В большой комнате уже хлопочет Верба и что-то вытачивает из деревянного бруска Рутил.
— Если соберешься завтракать, все на столе, — говорит она и уходит с корзинкой влажного белья на улицу. Я киваю, прохожу к принесенным вчера стеблям и, убедившись, что они достаточно подсохли, принимаюсь счищать внешний слой, потом снова вымачиваю, разделяю на волокна, гибкие и эластичные, и сплетаю тонкую нить. Рутил наблюдает за мной, но не вмешивается. Вернувшаяся Верба уходит к Иве, тоже ничего не спрашивая. Что там за ночные разговоры в супружеской кровати, что она больше не вьется рядом?
Сплетенную нить я кладу в чашку с водой, чтобы она набухла и стала толще. Отжимаю лишнее, протягиваю Рутилу и прошу:
— Отрежь вот здесь.
Хвала Богам, он не то, что Верба, и не оставляет ножа без присмотра. Отвлекшись от будущей игрушки для Ивы, Рутил легким движением делит нить на разные части. Ну вот, теперь с этим можно работать. Короткий отрезок я привязываю к середине длинного и начинаю плести узелками. Левая рука слишком повреждена для такой мелкой работы, и я часто морщусь, когда узелок ложится неправильно. Приходится переделывать. Рутил каждый раз поворачивает голову на мое шипение.
— Лошадь я тебе достал, — вдруг говорит он. — Спокойная, как раз для твоей руки.
— А здесь с этим сложно? — не отвлекаясь от плетения, спрашиваю я.
— Еще как, — вступает подошедшая Верба. — Мне пешком пришлось до вед идти.

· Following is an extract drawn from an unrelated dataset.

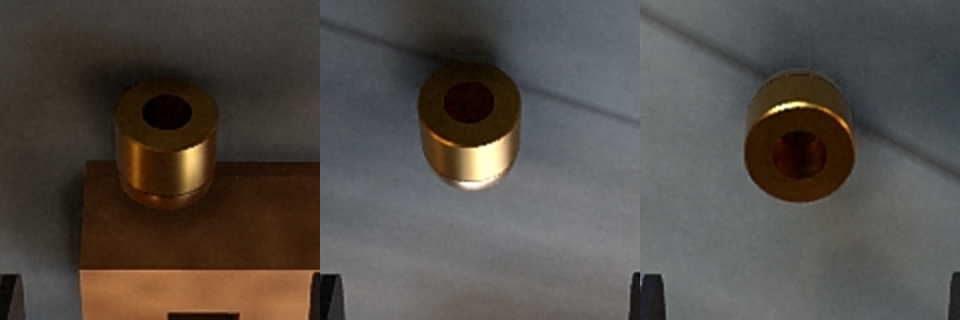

Я окидываю ее невысокую фигуру, еще не восстановившуюся после беременности, и с укором смотрю на Рутила. Она бы не дошла.
— Многие жеребята рождаются мертвыми, многие умирают после.
— А у палача машина есть, — как бы между прочим напоминаю им. Верба садится рядом и с любопытством наблюдает за моими руками.
— Это нить, — я сама объясняю, так как она боится спрашивать. Другого ей знать не нужно.
Верба начищает овощи к обеду, когда с улицы доносится залихватский свист, а потом раздается стук в дверь.
— Спокойно, — говорит Рутил, а потом добавляет, глядя на меня: — пожалуйста. — И убирает нож подальше.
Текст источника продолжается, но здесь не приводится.